The Dark Side of the Moon aprofunda temas como conflito, ganância, a passagem do tempo, a morte e doenças mentais. Esta exploração temática foi inspirada, em parte, nas pressões que a banda enfrentava devido ao seu estilo de vida exigente e nos problemas de saúde mental de Syd Barrett, ex-membro fundador que havia deixado o grupo em 1968. Para enriquecer a narrativa, o álbum incorpora fragmentos de entrevistas com a equipe de turnê da banda e outras pessoas, juntamente com citações de caráter filosófico. Entre as canções que capturam essa essência, destaca-se «The Great Gig in the Sky», onde a voz de Clare Torry adiciona uma camada emocional única. Outros temas centrais lançados como singles foram «Money» e «Us and Them». A identidade visual do álbum também é notável: sua capa, que mostra um espectro prismático, foi projetada por Storm Thorgerson a pedido do tecladista Richard Wright, que buscava um design simples e ousado que representasse tanto a iluminação da banda quanto os conceitos do disco.
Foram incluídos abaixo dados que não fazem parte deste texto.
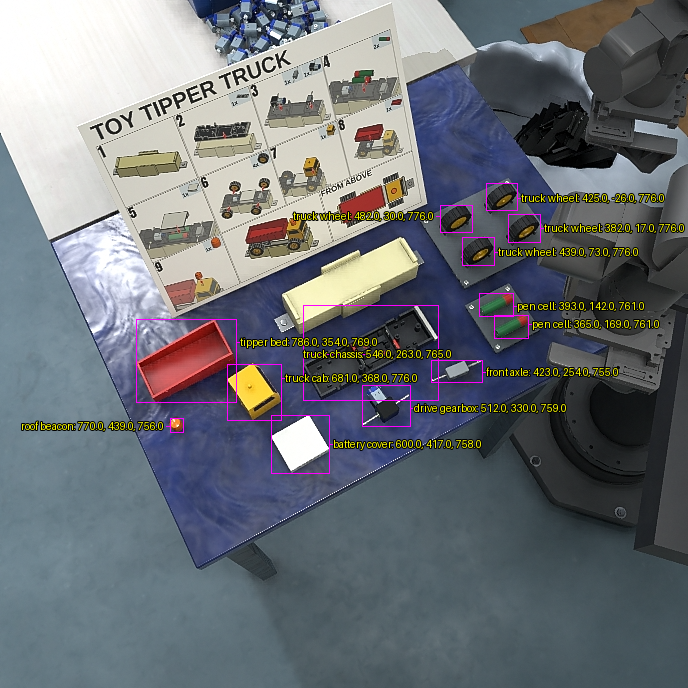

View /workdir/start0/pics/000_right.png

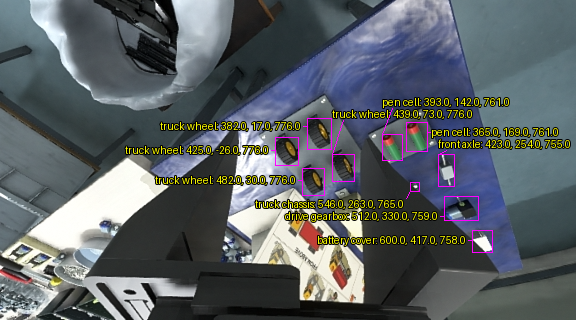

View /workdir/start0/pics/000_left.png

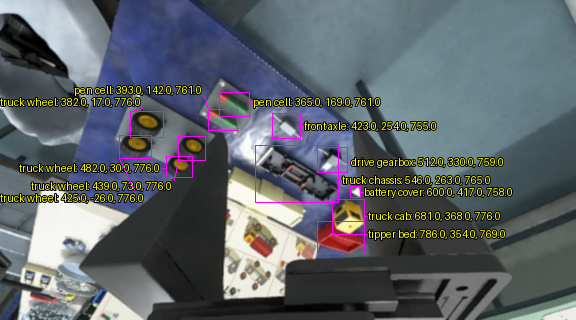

Desde o seu lançamento, The Dark Side of the Moon tornou-se um fenômeno global. O álbum alcançou o topo da lista Billboard Top LPs & Tape nos Estados Unidos e, de forma notável, permaneceu nas paradas por 990 semanas, um marco que o posiciona como um dos discos com maior permanência na história. Com mais de 45 milhões de cópias vendidas em todo o mundo, é a obra mais bem-sucedida da Pink Floyd e o álbum mais vendido da década de 1970. Sua relevância cultural e histórica foi reconhecida em 2012, quando a Biblioteca do Congresso o selecionou para preservação no Registro Nacional de Gravações dos Estados Unidos. Ao longo dos anos, o álbum tem sido remasterizado e relançado várias vezes, mantendo sua vigência e conexão com novas gerações de ouvintes.